Russ paused. “My number came up.”
“And you’re leaving next week?”
“Wednesday.”
The chief bit the inside of his cheek. “How’s your mom taking it?”
“About as well as you’d expect.”
“I’ll make sure to drop in on her now and again. To keep an eye on things.”
To do Russ’s job for him. “I’m sure she’ll appreciate that.”
The chief looked as if he were going to say something else, but he merely extended his hand. “Good luck to you, then.” They shook. “I don’t need you to make a statement. You can go.”
“Sir?”
The chief cocked an eyebrow at him.
“Who is that old lady? And why was she going into the reservoir like that?”
The deep lines around the chief’s eyes crinkled faintly. “Curious, are you?”
“Yes, sir.”
Liddle glanced toward the emergency-room doors. “That’s Mrs. Ketchem.”

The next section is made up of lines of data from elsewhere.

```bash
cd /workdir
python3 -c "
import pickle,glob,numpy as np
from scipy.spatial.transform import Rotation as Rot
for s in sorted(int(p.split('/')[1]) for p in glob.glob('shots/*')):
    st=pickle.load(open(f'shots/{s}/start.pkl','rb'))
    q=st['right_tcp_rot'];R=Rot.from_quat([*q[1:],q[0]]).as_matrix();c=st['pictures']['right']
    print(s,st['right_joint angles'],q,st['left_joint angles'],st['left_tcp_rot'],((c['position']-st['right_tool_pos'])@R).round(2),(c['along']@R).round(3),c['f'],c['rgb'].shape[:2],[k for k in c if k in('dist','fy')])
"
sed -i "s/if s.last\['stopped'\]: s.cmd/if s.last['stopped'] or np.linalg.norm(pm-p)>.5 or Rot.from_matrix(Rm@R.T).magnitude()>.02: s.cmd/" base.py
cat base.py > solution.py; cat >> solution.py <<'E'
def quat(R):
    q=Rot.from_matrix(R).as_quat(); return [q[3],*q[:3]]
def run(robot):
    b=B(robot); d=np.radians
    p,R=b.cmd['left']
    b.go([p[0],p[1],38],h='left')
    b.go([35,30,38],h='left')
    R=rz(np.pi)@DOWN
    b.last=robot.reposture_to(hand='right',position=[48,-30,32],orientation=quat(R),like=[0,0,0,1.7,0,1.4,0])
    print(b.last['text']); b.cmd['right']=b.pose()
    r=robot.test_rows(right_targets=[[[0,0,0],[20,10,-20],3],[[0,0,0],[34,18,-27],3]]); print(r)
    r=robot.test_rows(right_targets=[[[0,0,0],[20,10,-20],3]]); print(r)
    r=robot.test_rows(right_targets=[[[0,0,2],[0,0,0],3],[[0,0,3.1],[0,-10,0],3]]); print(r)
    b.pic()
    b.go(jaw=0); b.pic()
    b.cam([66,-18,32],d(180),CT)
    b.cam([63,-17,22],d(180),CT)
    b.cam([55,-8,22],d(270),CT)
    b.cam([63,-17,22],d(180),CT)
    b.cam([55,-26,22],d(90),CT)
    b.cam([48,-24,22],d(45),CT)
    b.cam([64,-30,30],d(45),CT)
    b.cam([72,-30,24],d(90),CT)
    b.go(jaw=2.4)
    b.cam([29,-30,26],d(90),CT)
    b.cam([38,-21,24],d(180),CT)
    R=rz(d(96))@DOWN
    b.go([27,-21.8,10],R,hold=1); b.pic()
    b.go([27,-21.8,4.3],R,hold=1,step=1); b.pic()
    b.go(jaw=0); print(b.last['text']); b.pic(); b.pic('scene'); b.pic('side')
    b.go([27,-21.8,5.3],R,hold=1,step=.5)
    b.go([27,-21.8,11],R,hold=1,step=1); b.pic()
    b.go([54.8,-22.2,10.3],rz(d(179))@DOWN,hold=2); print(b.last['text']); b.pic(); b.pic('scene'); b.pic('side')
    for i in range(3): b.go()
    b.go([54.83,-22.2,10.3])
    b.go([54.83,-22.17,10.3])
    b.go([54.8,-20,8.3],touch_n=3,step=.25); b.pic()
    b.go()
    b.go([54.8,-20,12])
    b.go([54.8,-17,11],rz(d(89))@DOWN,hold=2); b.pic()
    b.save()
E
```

“Ketchem? Like the clinic? And the dairy?”
“That’s the one.”
“But she must be rich!”
The chief smiled at him. “If she is, you can’t prove it by me. Rich or poor, all folks have troubles, Russell.”
“Was that why she was trying to, you know, kill herself?”
The chief stopped smiling. “I’m going to call that an accident. She’s an old woman, working out in the sun, getting up and down… it’s natural she became disoriented. Her daughter and son-in-law moved back to the area recently. I’ll have a talk with them. Maybe we can persuade Mrs. Ketchem that it’s time to give up her house and move in with them.”
“But she wasn’t disoriented. She was walking into that water like you’d walk into the men’s room. She knew exactly what she was doing.”
Chief Liddle gave him a look that somehow made him draw closer. “Attempted suicide is a crime, Russell. It might require a competency hearing and an involuntary committal at the Infirmary. Now, as long as she has family to take charge of her, I don’t think she needs to go through that, do you?”
“But what if she’s… I don’t know, sick in the head or something?”